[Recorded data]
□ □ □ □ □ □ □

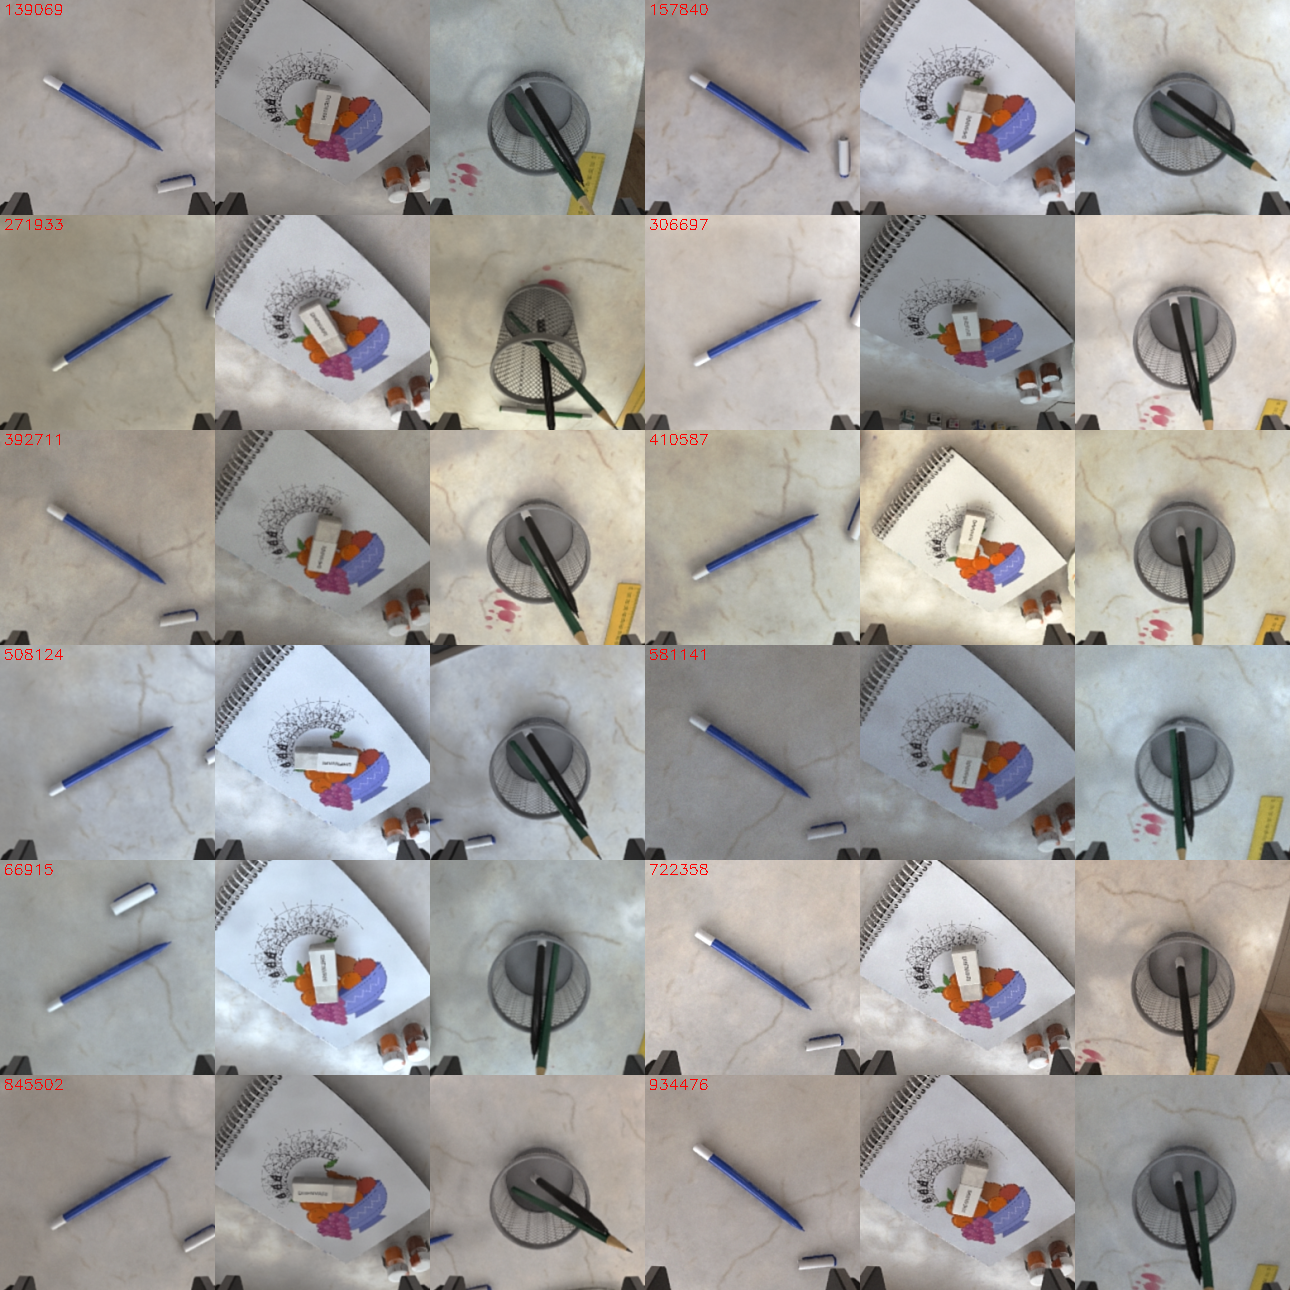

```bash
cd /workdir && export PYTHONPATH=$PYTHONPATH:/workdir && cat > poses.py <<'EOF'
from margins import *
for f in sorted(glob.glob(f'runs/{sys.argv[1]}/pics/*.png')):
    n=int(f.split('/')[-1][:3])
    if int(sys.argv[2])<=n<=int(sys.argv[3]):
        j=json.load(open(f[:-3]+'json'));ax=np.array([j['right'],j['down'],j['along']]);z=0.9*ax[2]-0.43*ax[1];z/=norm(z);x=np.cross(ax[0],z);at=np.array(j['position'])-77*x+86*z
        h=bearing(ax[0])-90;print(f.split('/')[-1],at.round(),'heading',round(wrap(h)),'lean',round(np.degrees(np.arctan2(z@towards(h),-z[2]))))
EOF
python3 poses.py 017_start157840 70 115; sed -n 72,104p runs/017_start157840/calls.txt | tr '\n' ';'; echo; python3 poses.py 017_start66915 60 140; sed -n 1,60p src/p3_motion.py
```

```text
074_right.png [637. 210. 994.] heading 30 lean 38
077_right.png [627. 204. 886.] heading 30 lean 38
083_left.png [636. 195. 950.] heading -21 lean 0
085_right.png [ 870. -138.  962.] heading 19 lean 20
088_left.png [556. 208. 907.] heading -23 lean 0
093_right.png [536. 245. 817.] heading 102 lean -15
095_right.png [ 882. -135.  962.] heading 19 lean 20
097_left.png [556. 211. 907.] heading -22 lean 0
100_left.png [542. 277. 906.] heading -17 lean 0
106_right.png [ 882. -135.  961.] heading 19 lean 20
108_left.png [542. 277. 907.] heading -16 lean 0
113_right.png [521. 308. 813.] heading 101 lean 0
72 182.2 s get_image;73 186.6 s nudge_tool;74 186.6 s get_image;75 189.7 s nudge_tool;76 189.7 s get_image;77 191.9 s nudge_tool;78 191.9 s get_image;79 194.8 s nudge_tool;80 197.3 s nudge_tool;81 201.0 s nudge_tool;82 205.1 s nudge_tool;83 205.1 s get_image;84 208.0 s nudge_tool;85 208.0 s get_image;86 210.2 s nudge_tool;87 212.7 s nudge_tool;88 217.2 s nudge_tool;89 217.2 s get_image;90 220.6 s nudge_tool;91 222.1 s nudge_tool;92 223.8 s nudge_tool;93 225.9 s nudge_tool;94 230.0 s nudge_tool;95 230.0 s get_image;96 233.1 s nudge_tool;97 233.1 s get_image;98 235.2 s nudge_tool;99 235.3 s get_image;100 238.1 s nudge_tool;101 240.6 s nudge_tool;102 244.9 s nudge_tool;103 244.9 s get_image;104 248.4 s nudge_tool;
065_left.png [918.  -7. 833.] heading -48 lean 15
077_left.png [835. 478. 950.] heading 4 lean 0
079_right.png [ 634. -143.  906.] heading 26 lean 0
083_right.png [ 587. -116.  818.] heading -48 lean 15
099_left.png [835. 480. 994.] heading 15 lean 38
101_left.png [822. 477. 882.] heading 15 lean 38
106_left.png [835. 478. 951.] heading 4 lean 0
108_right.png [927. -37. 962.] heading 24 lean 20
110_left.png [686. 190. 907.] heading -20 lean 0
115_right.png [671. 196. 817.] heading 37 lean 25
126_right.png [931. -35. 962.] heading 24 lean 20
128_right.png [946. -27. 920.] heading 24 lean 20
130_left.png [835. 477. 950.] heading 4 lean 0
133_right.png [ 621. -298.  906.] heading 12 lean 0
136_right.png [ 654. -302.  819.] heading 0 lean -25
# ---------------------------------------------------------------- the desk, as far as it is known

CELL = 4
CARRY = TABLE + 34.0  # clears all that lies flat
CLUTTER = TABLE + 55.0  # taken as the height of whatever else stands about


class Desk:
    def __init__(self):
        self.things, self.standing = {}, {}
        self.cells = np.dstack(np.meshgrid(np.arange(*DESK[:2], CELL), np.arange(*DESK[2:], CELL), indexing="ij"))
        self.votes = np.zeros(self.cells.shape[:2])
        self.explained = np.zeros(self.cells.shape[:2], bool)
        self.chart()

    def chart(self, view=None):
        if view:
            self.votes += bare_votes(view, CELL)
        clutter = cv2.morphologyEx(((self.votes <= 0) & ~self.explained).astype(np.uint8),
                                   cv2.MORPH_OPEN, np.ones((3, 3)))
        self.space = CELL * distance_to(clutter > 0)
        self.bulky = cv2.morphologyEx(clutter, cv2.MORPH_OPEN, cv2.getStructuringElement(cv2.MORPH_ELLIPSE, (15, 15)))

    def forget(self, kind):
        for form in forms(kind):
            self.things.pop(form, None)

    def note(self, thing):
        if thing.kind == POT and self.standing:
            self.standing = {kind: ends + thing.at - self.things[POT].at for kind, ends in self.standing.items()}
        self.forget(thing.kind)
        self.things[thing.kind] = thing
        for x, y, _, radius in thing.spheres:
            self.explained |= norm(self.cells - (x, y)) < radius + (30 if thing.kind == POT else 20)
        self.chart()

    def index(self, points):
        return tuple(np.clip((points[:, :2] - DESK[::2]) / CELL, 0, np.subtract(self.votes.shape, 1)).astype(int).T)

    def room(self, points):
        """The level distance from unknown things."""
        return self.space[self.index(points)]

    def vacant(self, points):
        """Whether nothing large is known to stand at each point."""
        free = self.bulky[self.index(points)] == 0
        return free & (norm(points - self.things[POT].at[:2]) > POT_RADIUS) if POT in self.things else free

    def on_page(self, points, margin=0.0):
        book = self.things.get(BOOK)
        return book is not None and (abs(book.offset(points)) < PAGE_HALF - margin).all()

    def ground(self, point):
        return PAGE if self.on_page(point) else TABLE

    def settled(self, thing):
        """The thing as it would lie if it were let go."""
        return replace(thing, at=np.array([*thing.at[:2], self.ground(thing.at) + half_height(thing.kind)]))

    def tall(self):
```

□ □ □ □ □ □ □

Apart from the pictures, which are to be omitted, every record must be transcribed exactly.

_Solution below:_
```bash
cd /workdir && export PYTHONPATH=$PYTHONPATH:/workdir && cat > poses.py <<'EOF'
from margins import *
for f in sorted(glob.glob(f'runs/{sys.argv[1]}/pics/*.png')):
    n=int(f.split('/')[-1][:3])
    if int(sys.argv[2])<=n<=int(sys.argv[3]):
        j=json.load(open(f[:-3]+'json'));ax=np.array([j['right'],j['down'],j['along']]);z=0.9*ax[2]-0.43*ax[1];z/=norm(z);x=np.cross(ax[0],z);at=np.array(j['position'])-77*x+86*z
        h=bearing(ax[0])-90;print(f.split('/')[-1],at.round(),'heading',round(wrap(h)),'lean',round(np.degrees(np.arctan2(z@towards(h),-z[2]))))
EOF
python3 poses.py 017_start157840 70 115; sed -n 72,104p runs/017_start157840/calls.txt | tr '\n' ';'; echo; python3 poses.py 017_start66915 60 140; sed -n 1,60p src/p3_motion.py
```

```text
074_right.png [637. 210. 994.] heading 30 lean 38
077_right.png [627. 204. 886.] heading 30 lean 38
083_left.png [636. 195. 950.] heading -21 lean 0
085_right.png [ 870. -138.  962.] heading 19 lean 20
088_left.png [556. 208. 907.] heading -23 lean 0
093_right.png [536. 245. 817.] heading 102 lean -15
095_right.png [ 882. -135.  962.] heading 19 lean 20
097_left.png [556. 211. 907.] heading -22 lean 0
100_left.png [542. 277. 906.] heading -17 lean 0
106_right.png [ 882. -135.  961.] heading 19 lean 20
108_left.png [542. 277. 907.] heading -16 lean 0
113_right.png [521. 308. 813.] heading 101 lean 0
72 182.2 s get_image;73 186.6 s nudge_tool;74 186.6 s get_image;75 189.7 s nudge_tool;76 189.7 s get_image;77 191.9 s nudge_tool;78 191.9 s get_image;79 194.8 s nudge_tool;80 197.3 s nudge_tool;81 201.0 s nudge_tool;82 205.1 s nudge_tool;83 205.1 s get_image;84 208.0 s nudge_tool;85 208.0 s get_image;86 210.2 s nudge_tool;87 212.7 s nudge_tool;88 217.2 s nudge_tool;89 217.2 s get_image;90 220.6 s nudge_tool;91 222.1 s nudge_tool;92 223.8 s nudge_tool;93 225.9 s nudge_tool;94 230.0 s nudge_tool;95 230.0 s get_image;96 233.1 s nudge_tool;97 233.1 s get_image;98 235.2 s nudge_tool;99 235.3 s get_image;100 238.1 s nudge_tool;101 240.6 s nudge_tool;102 244.9 s nudge_tool;103 244.9 s get_image;104 248.4 s nudge_tool;
065_left.png [918.  -7. 833.] heading -48 lean 15
077_left.png [835. 478. 950.] heading 4 lean 0
079_right.png [ 634. -143.  906.] heading 26 lean 0
083_right.png [ 587. -116.  818.] heading -48 lean 15
099_left.png [835. 480. 994.] heading 15 lean 38
101_left.png [822. 477. 882.] heading 15 lean 38
106_left.png [835. 478. 951.] heading 4 lean 0
108_right.png [927. -37. 962.] heading 24 lean 20
110_left.png [686. 190. 907.] heading -20 lean 0
115_right.png [671. 196. 817.] heading 37 lean 25
126_right.png [931. -35. 962.] heading 24 lean 20
128_right.png [946. -27. 920.] heading 24 lean 20
130_left.png [835. 477. 950.] heading 4 lean 0
133_right.png [ 621. -298.  906.] heading 12 lean 0
136_right.png [ 654. -302.  819.] heading 0 lean -25
# ---------------------------------------------------------------- the desk, as far as it is known

CELL = 4
CARRY = TABLE + 34.0  # clears all that lies flat
CLUTTER = TABLE + 55.0  # taken as the height of whatever else stands about


class Desk:
    def __init__(self):
        self.things, self.standing = {}, {}
        self.cells = np.dstack(np.meshgrid(np.arange(*DESK[:2], CELL), np.arange(*DESK[2:], CELL), indexing="ij"))
        self.votes = np.zeros(self.cells.shape[:2])
        self.explained = np.zeros(self.cells.shape[:2], bool)
        self.chart()

    def chart(self, view=None):
        if view:
            self.votes += bare_votes(view, CELL)
        clutter = cv2.morphologyEx(((self.votes <= 0) & ~self.explained).astype(np.uint8),
                                   cv2.MORPH_OPEN, np.ones((3, 3)))
        self.space = CELL * distance_to(clutter > 0)
        self.bulky = cv2.morphologyEx(clutter, cv2.MORPH_OPEN, cv2.getStructuringElement(cv2.MORPH_ELLIPSE, (15, 15)))

    def forget(self, kind):
        for form in forms(kind):
            self.things.pop(form, None)

    def note(self, thing):
        if thing.kind == POT and self.standing:
            self.standing = {kind: ends + thing.at - self.things[POT].at for kind, ends in self.standing.items()}
        self.forget(thing.kind)
        self.things[thing.kind] = thing
        for x, y, _, radius in thing.spheres:
            self.explained |= norm(self.cells - (x, y)) < radius + (30 if thing.kind == POT else 20)
        self.chart()

    def index(self, points):
        return tuple(np.clip((points[:, :2] - DESK[::2]) / CELL, 0, np.subtract(self.votes.shape, 1)).astype(int).T)

    def room(self, points):
        """The level distance from unknown things."""
        return self.space[self.index(points)]

    def vacant(self, points):
        """Whether nothing large is known to stand at each point."""
        free = self.bulky[self.index(points)] == 0
        return free & (norm(points - self.things[POT].at[:2]) > POT_RADIUS) if POT in self.things else free

    def on_page(self, points, margin=0.0):
        book = self.things.get(BOOK)
        return book is not None and (abs(book.offset(points)) < PAGE_HALF - margin).all()

    def ground(self, point):
        return PAGE if self.on_page(point) else TABLE

    def settled(self, thing):
        """The thing as it would lie if it were let go."""
        return replace(thing, at=np.array([*thing.at[:2], self.ground(thing.at) + half_height(thing.kind)]))

    def tall(self):
```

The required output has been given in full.